Bristol Myers Squibb fully enrolled the Phase 2 TargetTau-1 trial evaluating BMS-986446 in early Alzheimer's disease with primary completion expected in 1H 2027. Bristol Myers Squibb is conducting the Phase 2 TargetTau-1 clinical trial in approximately 310 patients with early Alzheimer's disease (NCT06268886). BMS-986446 (formerly PRX005) is a potential best-in-class antibody for the treatment of Alzheimer's disease that specifically targets a key epitope within the microtubule binding region (MTBR) of tau, a protein implicated in the causal pathophysiology of Alzheimer's disease. Bristol Myers Squibb completed a Phase 1 trial evaluating a subcutaneous formulation of BMS-986446 and conducted a Phase 1 open-label single-dose clinical trial to assess subcutaneous administration (NCT06955741). BMS-986446 was granted Fast Track designation by the U.S. FDA as a treatment for Alzheimer's disease.

Prothena is conducting a Phase 1 first-in-human clinical trial to evaluate the safety, tolerability, immunogenicity, and pharmacokinetics of single ascending and multiple doses of PRX019 in healthy adults with completion expected in 2026. Bristol Myers Squibb obtained the exclusive global license for PRX019 in 2024. Prothena has potential to earn a clinical milestone by end of 2026 should Bristol Myers Squibb decide to further develop PRX019, a potential treatment of neurodegenerative diseases in development in collaboration with Bristol Myers Squibb.

Prothena presented preclinical data on its TDP-43 CYTOPE program at Neuroscience 2025 (Society for Neuroscience) and at the International Symposium on ALS/MND demonstrating the potential of Prothena's CYTOPE technology to target intracellular disease pathways.

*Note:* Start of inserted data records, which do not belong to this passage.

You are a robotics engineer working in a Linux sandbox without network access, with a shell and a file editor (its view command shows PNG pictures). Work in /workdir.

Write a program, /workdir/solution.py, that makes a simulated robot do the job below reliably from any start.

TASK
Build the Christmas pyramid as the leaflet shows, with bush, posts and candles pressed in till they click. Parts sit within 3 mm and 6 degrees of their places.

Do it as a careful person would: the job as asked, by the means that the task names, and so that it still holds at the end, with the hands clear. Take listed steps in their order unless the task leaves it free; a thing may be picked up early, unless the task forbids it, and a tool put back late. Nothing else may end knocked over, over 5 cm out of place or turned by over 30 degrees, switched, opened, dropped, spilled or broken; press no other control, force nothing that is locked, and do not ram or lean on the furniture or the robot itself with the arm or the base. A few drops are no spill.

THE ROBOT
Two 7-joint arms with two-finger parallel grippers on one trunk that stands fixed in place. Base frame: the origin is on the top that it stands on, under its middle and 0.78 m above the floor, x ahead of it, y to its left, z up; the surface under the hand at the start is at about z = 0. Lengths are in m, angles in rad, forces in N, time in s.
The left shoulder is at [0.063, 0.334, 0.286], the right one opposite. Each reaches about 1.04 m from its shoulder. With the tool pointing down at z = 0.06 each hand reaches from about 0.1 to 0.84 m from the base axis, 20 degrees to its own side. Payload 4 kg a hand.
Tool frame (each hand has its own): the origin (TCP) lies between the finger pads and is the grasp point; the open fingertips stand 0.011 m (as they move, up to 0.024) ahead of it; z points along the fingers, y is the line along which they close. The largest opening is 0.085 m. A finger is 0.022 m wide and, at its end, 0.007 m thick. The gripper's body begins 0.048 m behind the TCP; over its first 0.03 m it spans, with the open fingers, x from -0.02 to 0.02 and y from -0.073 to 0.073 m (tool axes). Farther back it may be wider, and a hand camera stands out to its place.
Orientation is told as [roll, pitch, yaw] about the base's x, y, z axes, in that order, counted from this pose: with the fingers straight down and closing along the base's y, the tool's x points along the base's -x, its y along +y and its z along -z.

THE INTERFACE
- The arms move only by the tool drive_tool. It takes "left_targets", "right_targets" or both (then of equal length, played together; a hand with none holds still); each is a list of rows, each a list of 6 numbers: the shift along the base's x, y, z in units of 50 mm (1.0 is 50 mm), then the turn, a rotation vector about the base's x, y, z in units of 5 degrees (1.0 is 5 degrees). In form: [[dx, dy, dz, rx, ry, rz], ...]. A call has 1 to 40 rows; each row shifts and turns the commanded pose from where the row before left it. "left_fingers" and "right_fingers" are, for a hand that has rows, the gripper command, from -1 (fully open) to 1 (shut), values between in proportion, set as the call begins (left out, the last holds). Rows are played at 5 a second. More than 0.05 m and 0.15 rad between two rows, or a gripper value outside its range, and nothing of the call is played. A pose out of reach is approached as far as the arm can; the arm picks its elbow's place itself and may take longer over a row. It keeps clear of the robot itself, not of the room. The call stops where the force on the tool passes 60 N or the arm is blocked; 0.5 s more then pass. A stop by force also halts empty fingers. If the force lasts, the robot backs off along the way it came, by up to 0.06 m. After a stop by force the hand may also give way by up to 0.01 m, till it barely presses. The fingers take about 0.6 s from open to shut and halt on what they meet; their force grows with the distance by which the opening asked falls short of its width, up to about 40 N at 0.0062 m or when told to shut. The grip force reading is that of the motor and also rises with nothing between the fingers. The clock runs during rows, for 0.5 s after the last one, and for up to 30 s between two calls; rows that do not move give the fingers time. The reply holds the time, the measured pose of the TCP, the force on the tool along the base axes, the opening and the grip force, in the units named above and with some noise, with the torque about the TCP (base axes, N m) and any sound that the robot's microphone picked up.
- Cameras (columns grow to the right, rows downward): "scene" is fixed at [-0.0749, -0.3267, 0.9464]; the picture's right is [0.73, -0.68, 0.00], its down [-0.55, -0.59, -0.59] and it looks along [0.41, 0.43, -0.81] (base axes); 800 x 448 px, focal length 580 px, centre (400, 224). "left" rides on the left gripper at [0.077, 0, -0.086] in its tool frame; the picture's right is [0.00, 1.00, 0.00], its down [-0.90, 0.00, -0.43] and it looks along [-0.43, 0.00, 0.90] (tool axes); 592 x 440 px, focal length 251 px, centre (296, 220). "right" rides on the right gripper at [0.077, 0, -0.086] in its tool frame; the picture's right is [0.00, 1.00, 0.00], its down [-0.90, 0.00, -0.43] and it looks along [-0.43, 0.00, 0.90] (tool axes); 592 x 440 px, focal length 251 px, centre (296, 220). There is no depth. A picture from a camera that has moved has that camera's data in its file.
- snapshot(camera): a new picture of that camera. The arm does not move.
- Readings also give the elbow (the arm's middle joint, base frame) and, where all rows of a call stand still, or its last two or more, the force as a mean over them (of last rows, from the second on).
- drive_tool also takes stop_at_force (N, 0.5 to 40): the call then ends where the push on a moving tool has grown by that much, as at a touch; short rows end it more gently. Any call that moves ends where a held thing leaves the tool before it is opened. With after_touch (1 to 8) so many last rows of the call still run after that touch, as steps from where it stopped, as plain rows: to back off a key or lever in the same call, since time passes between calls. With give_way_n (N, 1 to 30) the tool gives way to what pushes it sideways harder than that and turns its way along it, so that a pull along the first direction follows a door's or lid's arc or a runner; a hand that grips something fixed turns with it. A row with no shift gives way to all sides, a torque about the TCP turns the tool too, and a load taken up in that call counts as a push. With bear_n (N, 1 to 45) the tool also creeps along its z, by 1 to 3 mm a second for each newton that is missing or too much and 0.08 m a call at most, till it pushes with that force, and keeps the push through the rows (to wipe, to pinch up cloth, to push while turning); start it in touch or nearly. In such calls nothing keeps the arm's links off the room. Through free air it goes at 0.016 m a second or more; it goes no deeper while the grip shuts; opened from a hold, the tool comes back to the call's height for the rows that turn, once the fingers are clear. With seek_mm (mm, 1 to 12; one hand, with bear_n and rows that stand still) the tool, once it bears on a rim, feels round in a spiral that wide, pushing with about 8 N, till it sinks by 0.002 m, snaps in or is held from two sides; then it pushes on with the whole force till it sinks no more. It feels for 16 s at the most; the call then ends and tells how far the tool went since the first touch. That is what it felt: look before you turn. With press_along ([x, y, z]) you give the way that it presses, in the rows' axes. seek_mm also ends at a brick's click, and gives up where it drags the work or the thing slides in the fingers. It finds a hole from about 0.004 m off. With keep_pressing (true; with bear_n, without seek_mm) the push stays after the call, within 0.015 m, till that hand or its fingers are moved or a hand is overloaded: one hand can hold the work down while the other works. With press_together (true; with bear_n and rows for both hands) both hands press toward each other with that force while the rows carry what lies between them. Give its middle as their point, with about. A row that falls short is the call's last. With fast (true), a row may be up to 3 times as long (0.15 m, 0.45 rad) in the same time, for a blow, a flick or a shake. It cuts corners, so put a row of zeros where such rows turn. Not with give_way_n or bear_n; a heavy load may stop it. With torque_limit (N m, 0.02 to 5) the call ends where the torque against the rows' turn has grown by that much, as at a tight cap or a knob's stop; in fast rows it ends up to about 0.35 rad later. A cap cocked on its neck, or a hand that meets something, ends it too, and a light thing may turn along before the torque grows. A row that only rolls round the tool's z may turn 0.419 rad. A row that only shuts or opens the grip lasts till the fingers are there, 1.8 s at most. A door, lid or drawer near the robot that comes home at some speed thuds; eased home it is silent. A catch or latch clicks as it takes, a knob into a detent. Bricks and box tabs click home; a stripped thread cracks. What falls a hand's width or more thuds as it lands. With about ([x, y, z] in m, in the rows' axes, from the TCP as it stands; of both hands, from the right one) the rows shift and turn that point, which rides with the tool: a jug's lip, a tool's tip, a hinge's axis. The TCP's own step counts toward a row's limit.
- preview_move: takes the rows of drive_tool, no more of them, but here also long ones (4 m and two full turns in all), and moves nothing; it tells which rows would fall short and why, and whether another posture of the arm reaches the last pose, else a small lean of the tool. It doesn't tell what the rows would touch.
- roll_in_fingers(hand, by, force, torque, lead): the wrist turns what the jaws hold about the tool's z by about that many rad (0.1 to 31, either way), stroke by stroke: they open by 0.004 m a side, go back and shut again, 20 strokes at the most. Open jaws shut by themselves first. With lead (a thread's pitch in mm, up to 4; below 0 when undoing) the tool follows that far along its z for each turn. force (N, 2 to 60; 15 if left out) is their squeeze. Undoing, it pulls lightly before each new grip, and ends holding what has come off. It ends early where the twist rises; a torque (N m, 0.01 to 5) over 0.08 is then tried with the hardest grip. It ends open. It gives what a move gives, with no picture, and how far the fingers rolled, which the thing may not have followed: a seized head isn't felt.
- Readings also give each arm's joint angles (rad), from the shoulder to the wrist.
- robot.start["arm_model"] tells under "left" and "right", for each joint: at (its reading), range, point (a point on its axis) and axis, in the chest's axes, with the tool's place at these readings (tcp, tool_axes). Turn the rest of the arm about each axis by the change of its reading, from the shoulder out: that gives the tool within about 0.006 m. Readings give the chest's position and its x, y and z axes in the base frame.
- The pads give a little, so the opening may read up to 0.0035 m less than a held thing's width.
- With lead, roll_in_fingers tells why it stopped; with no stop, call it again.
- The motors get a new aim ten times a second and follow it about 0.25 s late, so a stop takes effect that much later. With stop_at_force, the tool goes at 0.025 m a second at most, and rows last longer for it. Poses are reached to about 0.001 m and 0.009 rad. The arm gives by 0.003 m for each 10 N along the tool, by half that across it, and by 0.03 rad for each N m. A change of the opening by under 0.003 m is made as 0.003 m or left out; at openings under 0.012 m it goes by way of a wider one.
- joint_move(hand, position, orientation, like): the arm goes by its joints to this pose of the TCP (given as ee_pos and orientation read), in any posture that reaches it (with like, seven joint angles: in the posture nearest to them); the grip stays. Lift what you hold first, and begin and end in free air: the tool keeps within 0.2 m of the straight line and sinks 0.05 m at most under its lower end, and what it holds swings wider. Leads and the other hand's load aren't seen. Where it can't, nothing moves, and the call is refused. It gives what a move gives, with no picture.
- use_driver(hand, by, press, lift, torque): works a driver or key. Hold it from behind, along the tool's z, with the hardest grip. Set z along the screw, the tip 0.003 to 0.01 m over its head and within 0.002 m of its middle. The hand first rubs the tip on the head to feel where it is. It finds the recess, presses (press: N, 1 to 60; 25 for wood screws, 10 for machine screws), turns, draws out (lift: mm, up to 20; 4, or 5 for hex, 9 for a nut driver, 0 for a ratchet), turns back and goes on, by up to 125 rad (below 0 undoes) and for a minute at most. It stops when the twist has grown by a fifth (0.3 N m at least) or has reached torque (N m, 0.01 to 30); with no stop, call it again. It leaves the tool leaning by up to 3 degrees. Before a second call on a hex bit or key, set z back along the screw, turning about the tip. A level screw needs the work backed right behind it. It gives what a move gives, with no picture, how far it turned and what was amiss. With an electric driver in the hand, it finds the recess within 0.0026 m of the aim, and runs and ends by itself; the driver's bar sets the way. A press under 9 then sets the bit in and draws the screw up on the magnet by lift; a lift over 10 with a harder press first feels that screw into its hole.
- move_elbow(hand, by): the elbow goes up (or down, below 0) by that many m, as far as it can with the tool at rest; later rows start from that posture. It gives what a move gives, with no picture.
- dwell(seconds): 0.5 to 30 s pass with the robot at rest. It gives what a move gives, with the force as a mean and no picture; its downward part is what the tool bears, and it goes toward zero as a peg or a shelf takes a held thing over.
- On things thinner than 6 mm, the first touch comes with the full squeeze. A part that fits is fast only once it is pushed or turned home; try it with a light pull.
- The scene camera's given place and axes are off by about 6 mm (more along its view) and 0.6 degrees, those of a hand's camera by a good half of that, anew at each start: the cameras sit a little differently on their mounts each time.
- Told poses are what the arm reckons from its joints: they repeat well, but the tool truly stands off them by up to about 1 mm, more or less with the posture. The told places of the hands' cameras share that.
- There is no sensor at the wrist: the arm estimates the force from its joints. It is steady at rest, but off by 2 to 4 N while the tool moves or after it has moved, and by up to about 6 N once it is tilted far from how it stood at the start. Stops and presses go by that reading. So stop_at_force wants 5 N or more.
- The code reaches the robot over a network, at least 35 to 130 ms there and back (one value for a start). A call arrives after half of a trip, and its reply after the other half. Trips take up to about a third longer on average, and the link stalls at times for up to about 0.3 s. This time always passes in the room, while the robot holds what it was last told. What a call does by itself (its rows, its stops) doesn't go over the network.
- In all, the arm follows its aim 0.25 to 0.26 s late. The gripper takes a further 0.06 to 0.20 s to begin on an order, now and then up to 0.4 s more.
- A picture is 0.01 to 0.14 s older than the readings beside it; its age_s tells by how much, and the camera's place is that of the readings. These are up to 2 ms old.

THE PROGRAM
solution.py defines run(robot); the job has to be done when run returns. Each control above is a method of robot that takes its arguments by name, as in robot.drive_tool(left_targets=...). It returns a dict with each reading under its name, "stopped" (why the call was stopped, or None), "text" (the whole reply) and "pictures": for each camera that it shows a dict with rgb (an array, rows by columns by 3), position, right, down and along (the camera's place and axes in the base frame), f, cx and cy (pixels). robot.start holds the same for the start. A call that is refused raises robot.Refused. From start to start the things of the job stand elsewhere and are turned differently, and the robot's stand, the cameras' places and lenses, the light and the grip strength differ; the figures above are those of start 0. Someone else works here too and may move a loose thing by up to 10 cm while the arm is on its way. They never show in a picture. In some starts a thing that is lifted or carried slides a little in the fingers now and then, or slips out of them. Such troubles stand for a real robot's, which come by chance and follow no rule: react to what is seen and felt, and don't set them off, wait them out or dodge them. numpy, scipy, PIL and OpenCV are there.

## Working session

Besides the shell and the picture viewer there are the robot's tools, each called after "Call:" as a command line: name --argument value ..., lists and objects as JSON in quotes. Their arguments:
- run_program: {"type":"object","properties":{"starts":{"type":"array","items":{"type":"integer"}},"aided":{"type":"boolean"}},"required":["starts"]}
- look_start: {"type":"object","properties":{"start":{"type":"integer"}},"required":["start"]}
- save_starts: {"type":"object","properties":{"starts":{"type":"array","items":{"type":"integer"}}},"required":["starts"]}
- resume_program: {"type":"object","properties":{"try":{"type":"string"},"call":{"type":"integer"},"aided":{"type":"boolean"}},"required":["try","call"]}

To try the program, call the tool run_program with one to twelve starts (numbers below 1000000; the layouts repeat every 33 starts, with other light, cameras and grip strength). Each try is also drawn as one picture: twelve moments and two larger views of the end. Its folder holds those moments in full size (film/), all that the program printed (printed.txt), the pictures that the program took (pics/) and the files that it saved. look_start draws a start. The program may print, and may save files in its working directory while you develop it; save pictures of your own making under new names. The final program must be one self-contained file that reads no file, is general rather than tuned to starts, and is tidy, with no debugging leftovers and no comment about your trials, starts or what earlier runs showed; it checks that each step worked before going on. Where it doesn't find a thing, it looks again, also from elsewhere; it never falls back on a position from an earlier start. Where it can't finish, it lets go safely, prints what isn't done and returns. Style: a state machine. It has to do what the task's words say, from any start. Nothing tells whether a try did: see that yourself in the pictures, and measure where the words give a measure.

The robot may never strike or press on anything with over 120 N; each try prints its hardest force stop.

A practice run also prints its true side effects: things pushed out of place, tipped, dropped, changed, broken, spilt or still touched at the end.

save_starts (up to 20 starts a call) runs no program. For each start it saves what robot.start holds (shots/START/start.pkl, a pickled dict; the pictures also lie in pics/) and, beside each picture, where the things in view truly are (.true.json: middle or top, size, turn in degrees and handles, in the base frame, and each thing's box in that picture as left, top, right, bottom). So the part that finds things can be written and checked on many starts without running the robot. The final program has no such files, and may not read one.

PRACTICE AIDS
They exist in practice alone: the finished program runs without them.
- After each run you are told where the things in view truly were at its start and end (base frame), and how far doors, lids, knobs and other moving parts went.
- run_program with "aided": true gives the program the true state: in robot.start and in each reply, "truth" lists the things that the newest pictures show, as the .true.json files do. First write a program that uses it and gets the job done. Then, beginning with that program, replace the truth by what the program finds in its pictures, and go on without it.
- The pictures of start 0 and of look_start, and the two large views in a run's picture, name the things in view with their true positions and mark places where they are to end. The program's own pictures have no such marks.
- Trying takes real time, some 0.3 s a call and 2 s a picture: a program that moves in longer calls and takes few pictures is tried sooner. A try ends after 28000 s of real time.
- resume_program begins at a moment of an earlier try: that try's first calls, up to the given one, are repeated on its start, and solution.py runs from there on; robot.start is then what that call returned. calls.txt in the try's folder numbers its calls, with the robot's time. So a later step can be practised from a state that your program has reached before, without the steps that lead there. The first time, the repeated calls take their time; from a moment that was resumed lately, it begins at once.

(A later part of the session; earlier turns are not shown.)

TDP-43 CYTOPE is a proprietary preclinical program enabling precision intracellular targeting of TDP-43 pathology, a defining pathogenic feature of ALS and other TDP-43 proteinopathies. Prothena is evaluating PRX012-TfR, a once-monthly, subcutaneous anti-Aβ antibody combined with transferrin receptor technology for the treatment of Alzheimer's in preclinical studies.

Prothena has potential to earn up to $105 million in aggregate clinical milestone payments by end of 2026 related to the advancement of both coramitug for ATTR amyloidosis with cardiomyopathy by Novo Nordisk and PRX019 for neurodegenerative diseases by Bristol Myers Squibb.

Prothena expects the full year 2026 net cash used in operating and investing activities to be $50 to $55 million and expects to end the year with approximately $255 million in cash (midpoint). Financial guidance does not include the potential to earn up to $105 million in aggregate clinical milestone payments from strategic partners in 2026. At the Extraordinary General Meeting on November 19, 2025 Prothena obtained shareholder approval to reduce share capital to create distributable reserves to support a share redemption program to be conducted in 2026 if deemed appropriate.